Source : L'Ameublement français
Les appels à projets SCB et IPPB financent des projets en ce sens, et en particulier des process de prétri amont qui permettent de distinguer le bois déchet A du bois déchet B et des bois indésirables : les bois A ou B1 peuvent être incorporés, les bois B2 et indésirables ne pouvant qu'alimenter une chaudière biomasse sur place14(*). Le FCBA s'est également vu confier un travail sur la détection et la caractérisation des substances de traitement du bois, qui peuvent faire obstacle au recyclage. S'agissant des matériaux issus de la démolition ou de la rénovation, la DHUP coordonne la mise en place d'un diagnostic « produits, équipements, matériaux et déchets » (PEMD) qui devrait permettre de mettre en avant les possibilités de réemploi ou, à défaut, de valorisation.

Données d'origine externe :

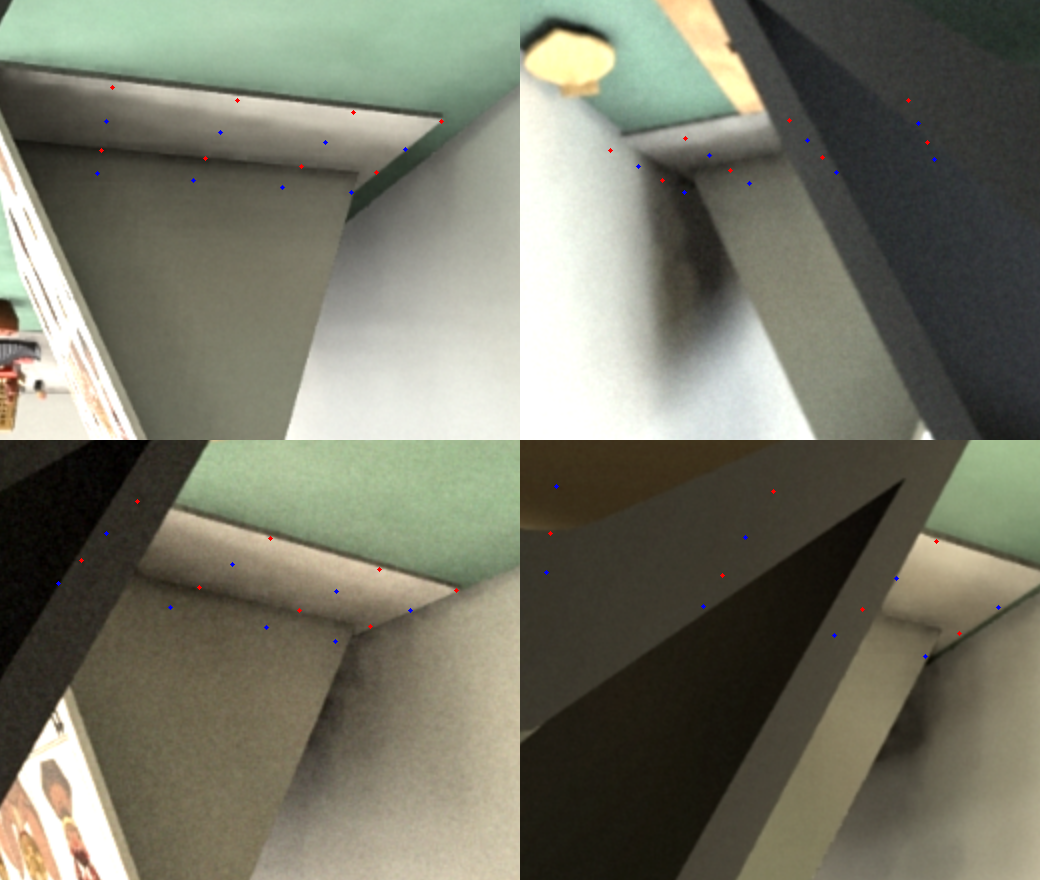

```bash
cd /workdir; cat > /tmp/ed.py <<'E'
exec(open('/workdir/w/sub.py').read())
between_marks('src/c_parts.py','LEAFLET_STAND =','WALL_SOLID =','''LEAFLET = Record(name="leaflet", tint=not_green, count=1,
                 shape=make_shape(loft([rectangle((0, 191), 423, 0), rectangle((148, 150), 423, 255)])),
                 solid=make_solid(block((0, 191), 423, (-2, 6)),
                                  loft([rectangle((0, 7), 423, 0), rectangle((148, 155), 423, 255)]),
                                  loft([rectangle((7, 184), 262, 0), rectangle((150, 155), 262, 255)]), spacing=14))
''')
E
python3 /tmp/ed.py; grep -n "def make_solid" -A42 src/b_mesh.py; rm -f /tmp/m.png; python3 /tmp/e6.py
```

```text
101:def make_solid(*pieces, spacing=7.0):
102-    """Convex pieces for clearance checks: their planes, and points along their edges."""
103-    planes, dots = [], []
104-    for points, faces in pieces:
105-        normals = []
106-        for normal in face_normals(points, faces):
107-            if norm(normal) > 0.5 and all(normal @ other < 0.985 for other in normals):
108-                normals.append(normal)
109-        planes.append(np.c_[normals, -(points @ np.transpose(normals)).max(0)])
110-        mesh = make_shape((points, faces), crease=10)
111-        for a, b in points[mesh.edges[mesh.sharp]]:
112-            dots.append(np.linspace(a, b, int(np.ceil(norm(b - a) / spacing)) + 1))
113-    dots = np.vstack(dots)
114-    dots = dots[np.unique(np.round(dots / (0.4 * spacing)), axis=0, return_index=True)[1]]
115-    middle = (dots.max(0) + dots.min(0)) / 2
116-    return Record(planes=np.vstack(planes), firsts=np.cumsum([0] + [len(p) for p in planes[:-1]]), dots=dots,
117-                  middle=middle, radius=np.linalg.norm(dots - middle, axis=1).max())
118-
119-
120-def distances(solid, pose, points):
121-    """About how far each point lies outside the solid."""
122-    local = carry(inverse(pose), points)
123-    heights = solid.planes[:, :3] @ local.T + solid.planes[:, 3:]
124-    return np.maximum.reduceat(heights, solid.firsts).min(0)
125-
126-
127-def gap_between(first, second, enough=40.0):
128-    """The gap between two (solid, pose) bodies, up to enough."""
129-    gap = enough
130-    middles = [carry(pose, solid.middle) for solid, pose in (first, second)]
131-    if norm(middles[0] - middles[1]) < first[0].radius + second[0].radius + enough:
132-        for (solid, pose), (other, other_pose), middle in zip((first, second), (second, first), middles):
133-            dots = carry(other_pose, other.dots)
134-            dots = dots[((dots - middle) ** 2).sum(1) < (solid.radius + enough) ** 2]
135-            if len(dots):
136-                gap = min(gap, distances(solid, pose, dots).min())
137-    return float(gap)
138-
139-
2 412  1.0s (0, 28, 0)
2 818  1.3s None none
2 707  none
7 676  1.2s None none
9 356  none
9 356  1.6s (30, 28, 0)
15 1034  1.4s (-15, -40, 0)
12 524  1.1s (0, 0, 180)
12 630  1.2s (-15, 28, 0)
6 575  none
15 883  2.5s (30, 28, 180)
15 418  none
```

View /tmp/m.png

* 12 Approuvé par le décret n° 2017-155 du 8 février 2017.
* 13 Ainsi, la statistique souvent évoquée du taux de prélèvement rapporté à la croissance biologique des arbres, qui est de 67 % toutes forêts en France, s'élève à 80 % en forêt domaniale.
* 14 Bois A : palettes cassées non colorées, cagettes, planches de bois massif, touret, bois de calage. Bois B1 : bois faiblement traités, peints ou vernis. Bois B2 : bois non dangereux mais davantage traité que le bois B1.